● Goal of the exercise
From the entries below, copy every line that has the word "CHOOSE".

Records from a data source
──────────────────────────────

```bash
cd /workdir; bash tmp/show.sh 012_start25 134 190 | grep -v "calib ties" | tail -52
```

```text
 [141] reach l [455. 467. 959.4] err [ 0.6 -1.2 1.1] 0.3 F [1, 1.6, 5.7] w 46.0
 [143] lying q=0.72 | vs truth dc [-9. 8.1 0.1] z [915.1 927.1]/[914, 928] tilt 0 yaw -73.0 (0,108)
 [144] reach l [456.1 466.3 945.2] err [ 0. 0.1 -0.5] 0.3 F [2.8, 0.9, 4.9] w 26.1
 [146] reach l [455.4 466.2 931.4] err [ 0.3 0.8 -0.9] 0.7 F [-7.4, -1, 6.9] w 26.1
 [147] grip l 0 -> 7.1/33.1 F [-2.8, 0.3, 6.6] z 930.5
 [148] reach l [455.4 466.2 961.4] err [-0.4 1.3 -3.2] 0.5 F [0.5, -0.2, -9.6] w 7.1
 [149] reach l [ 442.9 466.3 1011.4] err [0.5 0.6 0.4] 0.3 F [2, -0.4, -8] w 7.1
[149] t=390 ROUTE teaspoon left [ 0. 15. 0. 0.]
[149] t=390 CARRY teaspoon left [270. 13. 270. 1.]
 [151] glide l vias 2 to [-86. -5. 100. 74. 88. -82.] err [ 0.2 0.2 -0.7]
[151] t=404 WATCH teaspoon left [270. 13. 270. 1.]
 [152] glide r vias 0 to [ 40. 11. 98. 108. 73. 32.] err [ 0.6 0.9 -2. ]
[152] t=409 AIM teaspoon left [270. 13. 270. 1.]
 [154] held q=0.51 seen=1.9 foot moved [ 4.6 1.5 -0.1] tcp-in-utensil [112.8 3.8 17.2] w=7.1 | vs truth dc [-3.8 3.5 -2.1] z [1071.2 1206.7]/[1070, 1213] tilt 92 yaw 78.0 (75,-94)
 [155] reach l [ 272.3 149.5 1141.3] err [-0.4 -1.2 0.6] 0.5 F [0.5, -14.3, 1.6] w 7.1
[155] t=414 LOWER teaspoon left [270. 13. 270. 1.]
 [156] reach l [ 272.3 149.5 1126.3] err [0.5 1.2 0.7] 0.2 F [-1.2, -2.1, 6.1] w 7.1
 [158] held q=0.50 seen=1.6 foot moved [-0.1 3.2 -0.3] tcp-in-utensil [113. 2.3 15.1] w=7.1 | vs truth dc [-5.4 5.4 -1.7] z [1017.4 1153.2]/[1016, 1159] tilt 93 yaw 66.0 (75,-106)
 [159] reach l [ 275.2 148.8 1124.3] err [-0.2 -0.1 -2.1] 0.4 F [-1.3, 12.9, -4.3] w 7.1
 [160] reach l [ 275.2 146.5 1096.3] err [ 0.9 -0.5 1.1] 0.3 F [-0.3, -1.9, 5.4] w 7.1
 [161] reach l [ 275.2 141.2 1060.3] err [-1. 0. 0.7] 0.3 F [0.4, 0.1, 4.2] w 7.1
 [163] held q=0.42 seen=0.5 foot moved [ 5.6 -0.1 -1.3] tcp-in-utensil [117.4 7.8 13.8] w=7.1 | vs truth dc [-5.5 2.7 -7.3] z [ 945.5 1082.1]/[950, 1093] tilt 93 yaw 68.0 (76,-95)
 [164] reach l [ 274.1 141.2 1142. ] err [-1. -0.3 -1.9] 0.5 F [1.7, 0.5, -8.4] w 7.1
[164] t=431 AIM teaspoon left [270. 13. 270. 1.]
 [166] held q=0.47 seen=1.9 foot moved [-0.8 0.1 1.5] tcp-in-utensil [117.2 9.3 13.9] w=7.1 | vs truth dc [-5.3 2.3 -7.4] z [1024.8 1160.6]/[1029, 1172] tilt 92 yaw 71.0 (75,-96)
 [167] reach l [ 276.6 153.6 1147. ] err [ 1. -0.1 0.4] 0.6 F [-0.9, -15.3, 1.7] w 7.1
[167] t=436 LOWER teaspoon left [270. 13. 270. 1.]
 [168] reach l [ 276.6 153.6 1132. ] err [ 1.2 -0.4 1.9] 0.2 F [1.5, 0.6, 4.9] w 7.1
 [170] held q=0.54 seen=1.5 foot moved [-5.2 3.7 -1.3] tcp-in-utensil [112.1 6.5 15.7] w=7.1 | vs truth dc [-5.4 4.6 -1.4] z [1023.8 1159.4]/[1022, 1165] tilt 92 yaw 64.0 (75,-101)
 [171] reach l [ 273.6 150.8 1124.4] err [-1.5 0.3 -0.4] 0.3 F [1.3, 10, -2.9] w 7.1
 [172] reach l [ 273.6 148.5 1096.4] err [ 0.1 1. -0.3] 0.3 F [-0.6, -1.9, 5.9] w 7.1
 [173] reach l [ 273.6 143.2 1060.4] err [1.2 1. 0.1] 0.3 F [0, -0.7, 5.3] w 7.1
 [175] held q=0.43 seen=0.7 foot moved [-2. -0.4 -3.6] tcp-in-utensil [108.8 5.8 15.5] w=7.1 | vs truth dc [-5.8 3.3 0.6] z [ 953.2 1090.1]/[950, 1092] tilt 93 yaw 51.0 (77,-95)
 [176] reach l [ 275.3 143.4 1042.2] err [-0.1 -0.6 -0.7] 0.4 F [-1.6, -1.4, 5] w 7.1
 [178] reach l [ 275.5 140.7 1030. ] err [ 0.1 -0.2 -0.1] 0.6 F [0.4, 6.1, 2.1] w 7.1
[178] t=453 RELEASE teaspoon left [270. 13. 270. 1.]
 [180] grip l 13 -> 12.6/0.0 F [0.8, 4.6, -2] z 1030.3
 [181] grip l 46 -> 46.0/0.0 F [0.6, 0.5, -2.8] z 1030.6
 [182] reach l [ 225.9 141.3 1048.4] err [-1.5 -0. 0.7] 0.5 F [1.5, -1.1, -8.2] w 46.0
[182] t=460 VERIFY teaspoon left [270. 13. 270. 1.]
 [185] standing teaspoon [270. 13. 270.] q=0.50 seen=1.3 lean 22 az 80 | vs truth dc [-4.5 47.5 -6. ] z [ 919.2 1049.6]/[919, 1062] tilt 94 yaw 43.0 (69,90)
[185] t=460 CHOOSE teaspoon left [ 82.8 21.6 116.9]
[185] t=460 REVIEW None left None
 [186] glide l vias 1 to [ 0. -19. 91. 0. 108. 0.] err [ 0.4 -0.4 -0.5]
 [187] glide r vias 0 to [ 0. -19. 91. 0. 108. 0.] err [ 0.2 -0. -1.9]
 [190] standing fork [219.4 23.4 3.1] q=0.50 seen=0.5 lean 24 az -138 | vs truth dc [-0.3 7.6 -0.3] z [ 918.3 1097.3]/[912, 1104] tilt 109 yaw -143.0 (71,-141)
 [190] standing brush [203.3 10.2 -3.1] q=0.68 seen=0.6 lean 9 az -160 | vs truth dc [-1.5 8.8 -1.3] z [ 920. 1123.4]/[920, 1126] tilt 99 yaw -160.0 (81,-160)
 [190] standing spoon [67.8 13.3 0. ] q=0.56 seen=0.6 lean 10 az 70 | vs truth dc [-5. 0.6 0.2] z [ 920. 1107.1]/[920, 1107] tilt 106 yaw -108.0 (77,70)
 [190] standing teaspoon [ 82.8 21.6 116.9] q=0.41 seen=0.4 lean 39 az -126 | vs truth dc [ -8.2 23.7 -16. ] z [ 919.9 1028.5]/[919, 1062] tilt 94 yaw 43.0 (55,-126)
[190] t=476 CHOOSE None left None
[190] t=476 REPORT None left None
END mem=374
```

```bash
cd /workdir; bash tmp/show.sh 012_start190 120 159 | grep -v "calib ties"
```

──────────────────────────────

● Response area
[185] t=460 CHOOSE teaspoon left [ 82.8 21.6 116.9]
[190] t=476 CHOOSE None left None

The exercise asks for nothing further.